Is this an exception?

Dr. Weeks’ Comment: How prevalent is this?

 

Physician Jailed for Taking Drug Industry Kickbacks

Pam Harrison

March 16, 2016

An Illinois-based psychiatrist has been sentenced to 9 months in federal prison and ordered to pay nearly $600,000 for accepting hundreds of thousands of dollars in pharmaceutical industry kickbacks.

Michael J. Reinstein, MD, was convicted of accepting payments from industry in the form of consulting fees, entertainment, and all-expense-paid vacations in exchange for prescribing and promoting first the brand-name version and then the generic version of the antipsychotic clozapine (multiple brands) to thousands of indigent elderly patients in Chicago-area nursing homes and hospitals.

In addition to the 9-month sentence, ordered by US District Judge Sharon Johnson Coleman, Dr Reinstein was ordered to forfeit $592,000 and perform 120 hours of community service following his release from federal prison.

Last year, the 72-year-old psychiatrist pleaded guilty to one count of violating the federal Medicare and Medicaid Anti-Kickback Statute. In the early 2000s, Dr Reinstein was the largest prescriber of clozapine to Medicaid recipients in the United States.

“Reinstein abused his position of public trust as a physician and took advantage of the faith and trust of his mentally ill patients in order to enrich himself,” Assistant US Attorney Eric S. Pruitt said in the government’s sentencing memorandum.

Sentencing Too Stiff?

As previously reported by Medscape Medical News, state authorities revoked the medical license of Dr Reinstein in August 2014, claiming that he had received illegal direct and indirect remuneration from three companies involved in the manufacture and marketing of brand-name and, later, generic clozapine.

Last year, Dr Reinstein, who is now 72 years of age and has bladder cancer and diabetes, pleaded guilty to one count of violating the federal Medicare and Medicaid Anti-Kickback Statute.

According to an earlier report, the Chicago-area psychiatrist, who had been in practice since 1973, submitted at least 50,000 claims to Medicare and Medicaid, falsely stating that the clozapine prescriptions were for the treatment of mentally ill patients at more than 30 nursing homes and long-term care facilities in the Chicago area.

Terence Campbell, Dr Reinstein’s defense attorney, argued that the loss of his medical license, together with his client’s age, absolutely guarantees that Dr Reinstein will never again work as a physician.

“Dr Reinstein’s conduct involved in this case ended more than 5 years ago, in November 2009, when he stopped accepting speaking contracts and other remuneration,” Campbell wrote in a position paper on Dr Reinstein’s sentencing.

During the next 5 or so years, Dr Reinstein continued to practice medicine and to prescribe clozapine, mainly for patients with treatment-resistant mental illness, Campbell continued. The US Food and Drug Administration long ago approved clozapine for treatment-resistant forms of schizophrenia.

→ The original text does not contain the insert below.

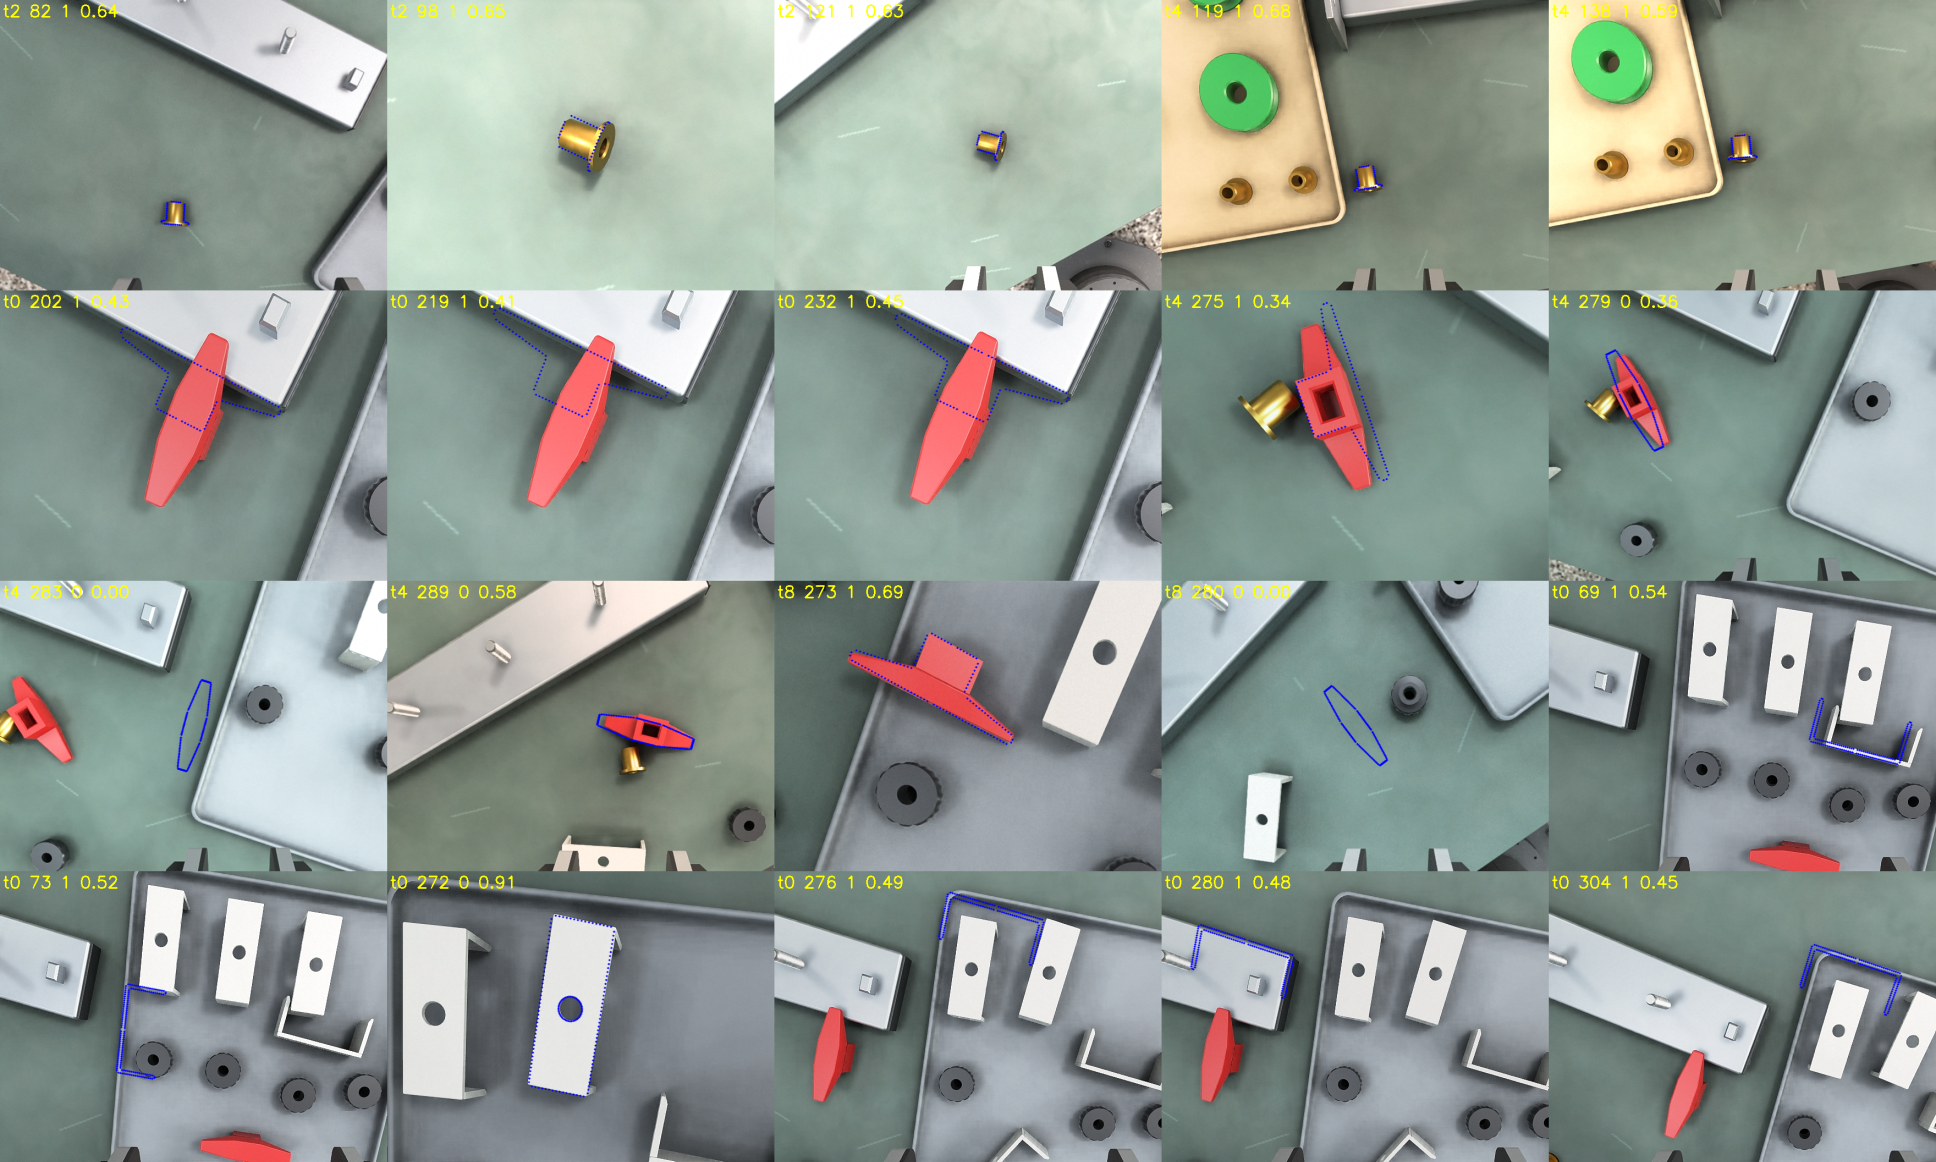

“Dr Reinstein is truly remorseful for his misconduct and the effect it already has had on his family, especially his wife and his former patients,” said Campbell. “We can confidently state ”” and the Court can confidently find ”” that Reinstein poses no risk of reoffending in any manner.”

Campbell argued that rather than send a first-time offender with no history of illegal drug abuse to prison, Dr Reinstein should, at worst, be sentenced to home or community confinement, where he could continue his volunteer work and care for his wife, who also is undergoing treatment for cancer.

Medscape Medical News contacted Campbell for further comment, but the calls were not returned.

Largest Clozapine Prescriber

Pruitt noted that until 2003, Dr Reinstein almost exclusively prescribed Clozaril, a branded version of clozapine, although the patent on the drug expired in 1997.

By 2003, Dr Reinstein was among the largest prescribers of Clozaril in the United States, and more than 1000 of his patients in and around Chicago were receiving the drug.

Dr Reinstein did eventually switch patients to a less expensive generic version of the drug, but only after IVAX Pharmaceuticals LLC and Teva Pharmaceuticals USA Inc agreed to pay him consulting fees and finance a clozapine research study carried out by an affiliated entity with a paid assistant specified by the psychiatrist.

In March 2014, TEVA and IVAX paid the United States federal government and the state of Illinois more than $27.6 million to settle state and federal allegations that they induced Dr Reinstein to prescribe the drug.

Prosecuting attorney Pruitt originally asked the court to sentence the defendant to 18 months in prison.

However, as defense lawyer Campbell pointed out, Dr Reinstein fully cooperated with the government in its ongoing investigation into healthcare practices in the Chicago area.

In recognition of this cooperation, Dr Reinstein’s sentence was reduced to 9 months in a federal prison.